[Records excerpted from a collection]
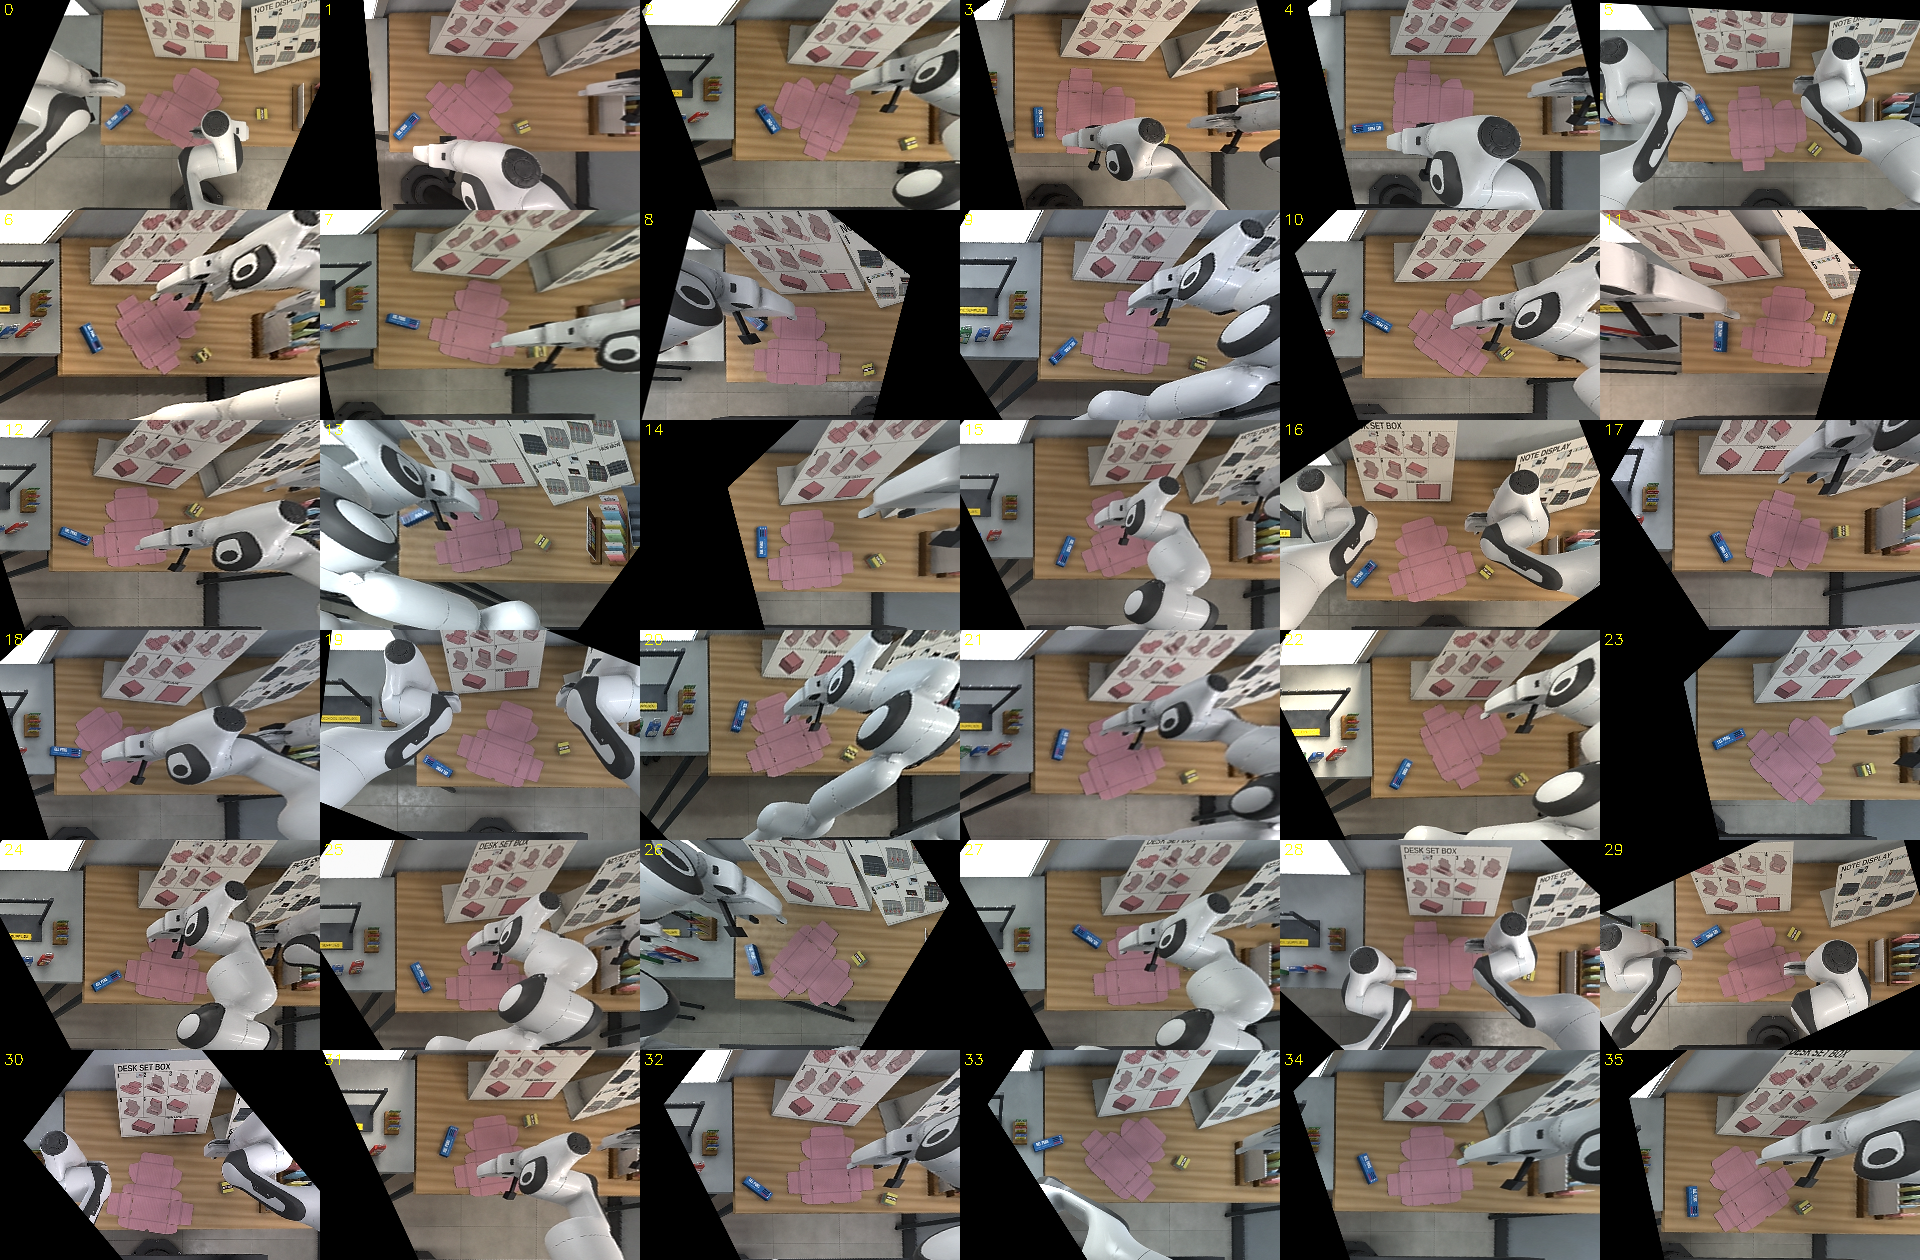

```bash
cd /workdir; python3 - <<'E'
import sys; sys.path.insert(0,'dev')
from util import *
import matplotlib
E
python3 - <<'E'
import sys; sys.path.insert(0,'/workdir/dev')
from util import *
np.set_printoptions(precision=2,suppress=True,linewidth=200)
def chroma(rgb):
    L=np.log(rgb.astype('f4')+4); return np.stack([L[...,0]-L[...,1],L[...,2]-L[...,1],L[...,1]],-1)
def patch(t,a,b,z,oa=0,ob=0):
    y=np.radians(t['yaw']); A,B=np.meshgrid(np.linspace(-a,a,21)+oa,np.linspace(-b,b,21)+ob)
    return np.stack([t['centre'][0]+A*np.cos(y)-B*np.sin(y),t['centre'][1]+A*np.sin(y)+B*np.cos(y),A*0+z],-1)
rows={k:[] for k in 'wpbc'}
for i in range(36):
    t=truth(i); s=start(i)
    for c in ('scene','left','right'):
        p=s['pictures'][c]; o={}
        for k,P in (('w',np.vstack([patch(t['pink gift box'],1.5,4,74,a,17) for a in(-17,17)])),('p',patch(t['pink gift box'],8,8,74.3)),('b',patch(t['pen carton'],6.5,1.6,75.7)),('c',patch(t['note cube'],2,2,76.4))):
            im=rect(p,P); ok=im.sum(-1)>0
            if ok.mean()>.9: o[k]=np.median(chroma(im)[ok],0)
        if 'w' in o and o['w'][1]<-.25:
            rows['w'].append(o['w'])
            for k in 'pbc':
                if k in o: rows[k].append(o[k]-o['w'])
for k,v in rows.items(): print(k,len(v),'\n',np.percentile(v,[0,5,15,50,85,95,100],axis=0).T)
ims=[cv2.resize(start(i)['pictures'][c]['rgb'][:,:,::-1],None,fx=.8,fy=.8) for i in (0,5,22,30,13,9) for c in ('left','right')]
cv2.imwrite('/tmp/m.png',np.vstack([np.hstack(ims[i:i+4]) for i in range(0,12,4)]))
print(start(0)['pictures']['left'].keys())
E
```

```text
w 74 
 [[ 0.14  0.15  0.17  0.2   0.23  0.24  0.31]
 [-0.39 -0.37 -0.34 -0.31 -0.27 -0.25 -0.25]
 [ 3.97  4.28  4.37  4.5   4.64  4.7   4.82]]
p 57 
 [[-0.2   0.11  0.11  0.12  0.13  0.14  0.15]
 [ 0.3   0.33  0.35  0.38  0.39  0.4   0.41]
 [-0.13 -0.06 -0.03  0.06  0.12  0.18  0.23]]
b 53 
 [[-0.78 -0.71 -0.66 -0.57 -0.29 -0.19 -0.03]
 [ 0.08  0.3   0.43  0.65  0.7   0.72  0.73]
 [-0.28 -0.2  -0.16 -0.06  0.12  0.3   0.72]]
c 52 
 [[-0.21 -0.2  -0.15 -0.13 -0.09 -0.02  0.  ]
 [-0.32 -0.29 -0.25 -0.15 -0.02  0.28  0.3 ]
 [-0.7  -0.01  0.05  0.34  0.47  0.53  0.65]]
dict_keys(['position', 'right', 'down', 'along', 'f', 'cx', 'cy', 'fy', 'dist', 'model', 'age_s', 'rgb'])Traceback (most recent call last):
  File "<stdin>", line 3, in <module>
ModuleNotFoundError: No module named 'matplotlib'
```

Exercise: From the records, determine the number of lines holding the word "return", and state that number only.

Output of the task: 2